Сэм посмотрела на меня так, что мне захотелось отвернуться. Глаза ее пылали, казались темнее, чем когда-либо.
– Они могут говорить ужасные вещи, даже ударить, но ты никогда не отвечаешь. Я знаю, Руби, знаю, что ты чувствуешь, но иногда мне начинает казаться, что тебе просто все равно. Неужели ты не можешь постоять за себя, хотя бы один раз?
Ее голос опустился до шепота, однако резкость, с которой говорила Сэм, подсказывала, что подруга вот-вот сорвется на крик или ударится в слезы. Я смотрела, как Саманта отчаянно теребит края шорт. Руки двигались так быстро, что ярко-красные отметины на запястьях едва можно было разглядеть.
– Сэм, Саманта…
– Я хочу… – Сэм тяжело сглотнула. Глаза ее наполнились слезами. – Я хочу побыть одна. Хотя бы немного.
Дотянуться до нее я уже не могла. По крайней мере, сейчас. Меня охватило чувство безнадежности, по телу прошла лихорадочная дрожь. Скорее всего, это была дрожь ненависти к самой себе. Тем не менее я считала, что, попытавшись сказать подруге правду, все объяснить, рискую потерять Сэм навсегда. Она знала, должна была знать, что меньше всего на свете я хотела, чтобы она пострадала из-за меня. Сэм – это все, что у меня тогда было.

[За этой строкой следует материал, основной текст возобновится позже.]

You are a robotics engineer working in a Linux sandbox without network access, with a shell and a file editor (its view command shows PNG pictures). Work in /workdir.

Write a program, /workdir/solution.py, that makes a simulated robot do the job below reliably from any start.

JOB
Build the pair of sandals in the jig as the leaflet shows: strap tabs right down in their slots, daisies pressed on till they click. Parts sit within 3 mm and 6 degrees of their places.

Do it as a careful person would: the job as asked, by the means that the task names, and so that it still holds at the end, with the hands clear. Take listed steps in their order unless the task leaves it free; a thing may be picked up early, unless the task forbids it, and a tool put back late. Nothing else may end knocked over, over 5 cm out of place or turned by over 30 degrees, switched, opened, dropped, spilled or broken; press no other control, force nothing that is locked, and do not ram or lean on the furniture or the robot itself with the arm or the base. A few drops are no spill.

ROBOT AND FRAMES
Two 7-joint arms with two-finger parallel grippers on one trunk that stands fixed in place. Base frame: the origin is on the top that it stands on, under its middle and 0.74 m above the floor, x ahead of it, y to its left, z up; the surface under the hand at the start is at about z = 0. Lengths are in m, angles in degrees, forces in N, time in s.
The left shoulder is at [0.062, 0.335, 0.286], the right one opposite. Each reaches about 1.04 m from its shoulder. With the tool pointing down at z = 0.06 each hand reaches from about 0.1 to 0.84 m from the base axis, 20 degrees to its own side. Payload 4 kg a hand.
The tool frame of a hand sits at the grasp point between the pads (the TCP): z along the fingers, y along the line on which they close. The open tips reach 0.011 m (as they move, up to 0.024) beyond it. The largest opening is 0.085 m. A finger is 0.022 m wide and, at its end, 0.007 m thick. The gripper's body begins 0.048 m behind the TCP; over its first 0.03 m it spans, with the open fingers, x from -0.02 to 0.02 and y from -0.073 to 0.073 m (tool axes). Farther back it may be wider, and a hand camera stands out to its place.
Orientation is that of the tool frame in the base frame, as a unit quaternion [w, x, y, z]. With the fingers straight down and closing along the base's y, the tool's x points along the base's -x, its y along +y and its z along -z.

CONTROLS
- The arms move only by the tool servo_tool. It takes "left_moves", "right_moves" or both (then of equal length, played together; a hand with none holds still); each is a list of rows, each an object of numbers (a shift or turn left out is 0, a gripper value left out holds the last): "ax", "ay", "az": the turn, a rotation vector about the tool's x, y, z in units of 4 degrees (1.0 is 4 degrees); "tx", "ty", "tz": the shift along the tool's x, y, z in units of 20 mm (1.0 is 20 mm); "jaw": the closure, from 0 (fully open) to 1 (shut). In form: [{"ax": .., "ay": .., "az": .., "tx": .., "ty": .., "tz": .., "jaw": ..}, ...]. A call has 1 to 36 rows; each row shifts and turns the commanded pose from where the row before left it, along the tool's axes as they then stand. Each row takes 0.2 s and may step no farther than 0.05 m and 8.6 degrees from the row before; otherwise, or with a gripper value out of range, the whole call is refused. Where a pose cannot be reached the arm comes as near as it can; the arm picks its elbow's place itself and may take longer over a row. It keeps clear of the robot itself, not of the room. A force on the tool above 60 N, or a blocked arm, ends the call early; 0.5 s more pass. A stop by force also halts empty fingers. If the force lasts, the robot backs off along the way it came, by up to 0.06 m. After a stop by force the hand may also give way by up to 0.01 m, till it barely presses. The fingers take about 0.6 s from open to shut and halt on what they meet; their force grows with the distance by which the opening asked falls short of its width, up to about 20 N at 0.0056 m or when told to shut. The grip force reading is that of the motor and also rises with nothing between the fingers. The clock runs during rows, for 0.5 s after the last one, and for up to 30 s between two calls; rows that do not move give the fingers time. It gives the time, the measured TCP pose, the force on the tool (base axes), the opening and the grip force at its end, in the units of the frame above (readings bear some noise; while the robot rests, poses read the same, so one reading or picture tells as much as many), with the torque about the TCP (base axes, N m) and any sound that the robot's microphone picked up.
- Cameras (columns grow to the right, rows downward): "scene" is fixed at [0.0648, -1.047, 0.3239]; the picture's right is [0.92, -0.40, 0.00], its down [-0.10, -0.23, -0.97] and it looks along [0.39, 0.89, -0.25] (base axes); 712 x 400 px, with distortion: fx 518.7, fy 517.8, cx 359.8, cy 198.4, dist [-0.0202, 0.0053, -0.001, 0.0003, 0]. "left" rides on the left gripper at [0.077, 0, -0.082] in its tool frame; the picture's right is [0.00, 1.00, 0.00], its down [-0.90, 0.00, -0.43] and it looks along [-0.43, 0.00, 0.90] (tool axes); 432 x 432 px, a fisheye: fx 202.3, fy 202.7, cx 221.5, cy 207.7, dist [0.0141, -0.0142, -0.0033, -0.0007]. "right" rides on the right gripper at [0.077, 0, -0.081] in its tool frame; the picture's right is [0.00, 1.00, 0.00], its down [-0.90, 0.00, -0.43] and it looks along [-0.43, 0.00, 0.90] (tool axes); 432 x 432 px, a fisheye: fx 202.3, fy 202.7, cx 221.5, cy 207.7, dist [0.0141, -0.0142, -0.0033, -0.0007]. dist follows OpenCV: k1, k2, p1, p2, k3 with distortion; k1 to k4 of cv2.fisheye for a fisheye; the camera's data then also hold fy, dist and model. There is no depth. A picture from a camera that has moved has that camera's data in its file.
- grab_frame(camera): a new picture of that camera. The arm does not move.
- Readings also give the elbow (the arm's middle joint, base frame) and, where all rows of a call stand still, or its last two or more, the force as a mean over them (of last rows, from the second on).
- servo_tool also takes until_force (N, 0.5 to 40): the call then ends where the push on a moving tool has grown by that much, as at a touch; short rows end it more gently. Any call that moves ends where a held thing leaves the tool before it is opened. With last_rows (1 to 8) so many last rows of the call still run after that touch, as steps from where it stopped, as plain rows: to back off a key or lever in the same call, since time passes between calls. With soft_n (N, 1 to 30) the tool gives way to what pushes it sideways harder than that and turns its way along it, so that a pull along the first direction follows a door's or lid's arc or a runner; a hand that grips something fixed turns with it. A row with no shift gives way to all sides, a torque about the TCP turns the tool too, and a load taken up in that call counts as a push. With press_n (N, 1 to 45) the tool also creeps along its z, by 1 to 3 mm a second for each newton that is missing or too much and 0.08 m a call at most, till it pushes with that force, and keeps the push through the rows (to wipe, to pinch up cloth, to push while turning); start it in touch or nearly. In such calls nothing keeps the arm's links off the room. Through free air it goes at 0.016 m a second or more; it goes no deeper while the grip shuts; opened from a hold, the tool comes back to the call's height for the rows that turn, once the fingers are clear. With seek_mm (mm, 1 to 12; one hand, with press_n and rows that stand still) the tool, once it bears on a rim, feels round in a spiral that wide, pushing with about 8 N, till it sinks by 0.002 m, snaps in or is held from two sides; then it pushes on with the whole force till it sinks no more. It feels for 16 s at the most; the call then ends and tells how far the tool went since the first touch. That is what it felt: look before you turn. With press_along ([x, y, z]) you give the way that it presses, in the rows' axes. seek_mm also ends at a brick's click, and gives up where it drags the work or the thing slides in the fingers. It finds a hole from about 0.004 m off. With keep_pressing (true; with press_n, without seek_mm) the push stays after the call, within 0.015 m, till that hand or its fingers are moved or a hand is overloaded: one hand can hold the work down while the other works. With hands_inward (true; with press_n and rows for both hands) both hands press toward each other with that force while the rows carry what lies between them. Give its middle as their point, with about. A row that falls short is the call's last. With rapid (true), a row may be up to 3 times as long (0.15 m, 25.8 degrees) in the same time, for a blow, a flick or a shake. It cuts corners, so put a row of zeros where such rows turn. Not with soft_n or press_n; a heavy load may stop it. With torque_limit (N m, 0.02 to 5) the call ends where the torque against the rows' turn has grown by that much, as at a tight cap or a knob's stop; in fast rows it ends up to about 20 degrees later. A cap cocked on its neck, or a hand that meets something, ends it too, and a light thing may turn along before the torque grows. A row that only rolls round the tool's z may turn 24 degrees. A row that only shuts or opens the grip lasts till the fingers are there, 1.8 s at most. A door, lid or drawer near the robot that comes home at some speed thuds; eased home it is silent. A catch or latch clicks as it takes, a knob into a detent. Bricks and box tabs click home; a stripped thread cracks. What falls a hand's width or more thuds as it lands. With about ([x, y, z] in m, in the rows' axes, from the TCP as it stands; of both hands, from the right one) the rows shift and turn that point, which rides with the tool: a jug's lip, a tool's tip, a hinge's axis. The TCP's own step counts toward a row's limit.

Когда я коснулась ее плеча во второй раз, меня словно выбило из реальности. Я почувствовала, как покалывает кожу головы, огненные искры вспыхнули у корней волос, проникая внутрь черепной коробки. Лихорадочный жар стал сильнее, и все вокруг окуталось сероватой дымкой. Я видела бледное лицо Сэм, а потом она исчезла, сменившись раскаленными добела воспоминаниями, которые принадлежали не мне. Белая школьная доска, исписанная сложными уравнениями, копающийся в саду золотистый ретривер, земля, уходящая из-под ног, а затем несущаяся навстречу – как у того, кто катается на качелях, сбор овощей в саду, кирпичная стена столовой перед глазами и удары, обрушивающиеся на мое тело со всех сторон. Картинки сменяли друг друга, точно кадры из кинофильма.
Когда я наконец пришла в себя, мы по-прежнему смотрели друг на друга. На мгновение мне показалось, что в остекленевших глазах Сэм я вижу собственное отражение. Саманта смотрела не на меня. Она глядела на пыль, проплывающую в воздухе над моей головой. Я уже знала этот пустой взгляд. Такой же много лет назад был у моей матери.
– Ты новенькая? – спросила она, испуганная и удивленная одновременно. Сэм оглядела меня сверху донизу, а затем глубоко вздохнула, точно человек, который надолго задерживал дыхание. – Должно же быть у тебя какое-то имя?
– Руби, – прошептала я. Это было последнее слово, которое я произнесла почти за год.